Mélanger calcul et présentation. Faire les agrégations dans Excel avant d’importer dans Power BI, c’est se tirer une balle dans le pied. Importez les données les plus brutes possibles, faites tous les calculs en DAX. Vous pourrez modifier la logique sans retoucher la source.

Ignorer le modèle de données. Si vous chargez tout dans une seule grosse table, vous aurez des performances catastrophiques dès quelques centaines de milliers de lignes. Apprenez les schémas en étoile : une table de faits centrale (les ventes) entourée de tables de dimension (clients, produits, calendrier). C’est la base de la modélisation BI, et Power BI est conçu pour ça.
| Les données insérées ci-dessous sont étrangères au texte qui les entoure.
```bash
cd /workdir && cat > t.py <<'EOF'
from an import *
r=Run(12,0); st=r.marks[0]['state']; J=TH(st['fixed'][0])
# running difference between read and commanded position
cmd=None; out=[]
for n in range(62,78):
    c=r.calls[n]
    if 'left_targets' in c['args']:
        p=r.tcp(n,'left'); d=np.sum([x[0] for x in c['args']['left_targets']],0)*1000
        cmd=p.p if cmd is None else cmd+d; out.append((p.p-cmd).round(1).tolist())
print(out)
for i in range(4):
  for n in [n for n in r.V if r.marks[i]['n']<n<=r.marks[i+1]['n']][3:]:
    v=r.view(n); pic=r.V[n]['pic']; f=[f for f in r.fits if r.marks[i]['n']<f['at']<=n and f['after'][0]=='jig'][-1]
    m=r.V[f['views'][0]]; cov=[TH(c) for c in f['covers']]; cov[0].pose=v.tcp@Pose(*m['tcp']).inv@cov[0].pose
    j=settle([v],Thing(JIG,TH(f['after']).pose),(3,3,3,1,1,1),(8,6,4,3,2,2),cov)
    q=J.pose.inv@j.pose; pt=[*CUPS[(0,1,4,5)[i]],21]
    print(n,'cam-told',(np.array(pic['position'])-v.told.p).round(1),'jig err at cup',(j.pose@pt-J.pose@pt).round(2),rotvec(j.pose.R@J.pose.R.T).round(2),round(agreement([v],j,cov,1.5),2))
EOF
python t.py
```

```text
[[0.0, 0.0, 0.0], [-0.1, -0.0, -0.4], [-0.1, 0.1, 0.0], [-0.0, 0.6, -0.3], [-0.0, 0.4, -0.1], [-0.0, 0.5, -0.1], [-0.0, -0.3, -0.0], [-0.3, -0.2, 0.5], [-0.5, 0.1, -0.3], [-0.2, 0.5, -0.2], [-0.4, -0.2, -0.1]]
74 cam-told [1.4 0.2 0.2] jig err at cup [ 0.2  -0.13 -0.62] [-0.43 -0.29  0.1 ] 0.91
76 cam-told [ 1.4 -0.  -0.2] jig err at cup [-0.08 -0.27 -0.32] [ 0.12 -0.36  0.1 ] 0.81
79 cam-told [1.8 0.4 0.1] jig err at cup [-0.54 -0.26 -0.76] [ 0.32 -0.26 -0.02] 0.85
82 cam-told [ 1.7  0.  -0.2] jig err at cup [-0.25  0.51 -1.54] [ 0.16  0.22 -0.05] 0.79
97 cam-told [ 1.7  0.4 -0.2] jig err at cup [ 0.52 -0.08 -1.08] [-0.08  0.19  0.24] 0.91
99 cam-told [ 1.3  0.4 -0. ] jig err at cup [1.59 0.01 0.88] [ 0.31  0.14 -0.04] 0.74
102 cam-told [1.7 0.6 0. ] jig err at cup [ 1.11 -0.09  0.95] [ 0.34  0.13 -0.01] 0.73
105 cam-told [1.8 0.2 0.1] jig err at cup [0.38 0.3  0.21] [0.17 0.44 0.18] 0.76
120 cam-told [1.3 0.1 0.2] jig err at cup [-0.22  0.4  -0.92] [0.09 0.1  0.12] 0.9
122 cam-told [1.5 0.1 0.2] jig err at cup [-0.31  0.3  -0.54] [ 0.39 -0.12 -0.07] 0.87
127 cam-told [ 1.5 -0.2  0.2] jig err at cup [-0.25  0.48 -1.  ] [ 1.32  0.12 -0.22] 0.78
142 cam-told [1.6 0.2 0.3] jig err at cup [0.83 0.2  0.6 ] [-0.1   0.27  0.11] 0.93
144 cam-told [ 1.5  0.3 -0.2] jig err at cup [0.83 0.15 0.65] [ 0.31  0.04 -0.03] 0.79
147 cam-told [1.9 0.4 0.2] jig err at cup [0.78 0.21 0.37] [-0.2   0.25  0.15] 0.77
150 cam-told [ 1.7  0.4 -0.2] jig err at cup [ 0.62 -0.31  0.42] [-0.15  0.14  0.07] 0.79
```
Publier sans documenter. Trois mois après avoir livré un rapport, vous aurez oublié pourquoi vous avez calculé telle mesure de cette façon. Documentez les mesures DAX dans le champ “Description” de chaque mesure. Power BI affiche automatiquement ces descriptions au survol, vos utilisateurs vous remercieront.

Une fois ces bases maîtrisées, Power BI devient ce qu’il promet d’être : un accélérateur de décision. Le tableau Excel mensuel à 200 lignes devient un rapport interactif consulté chaque matin par toute l’équipe, avec des données fraîches et des filtres qui répondent aux questions sans détour. C’est précisément ce qui distingue une organisation pilotée par la donnée d’une organisation qui produit des chiffres.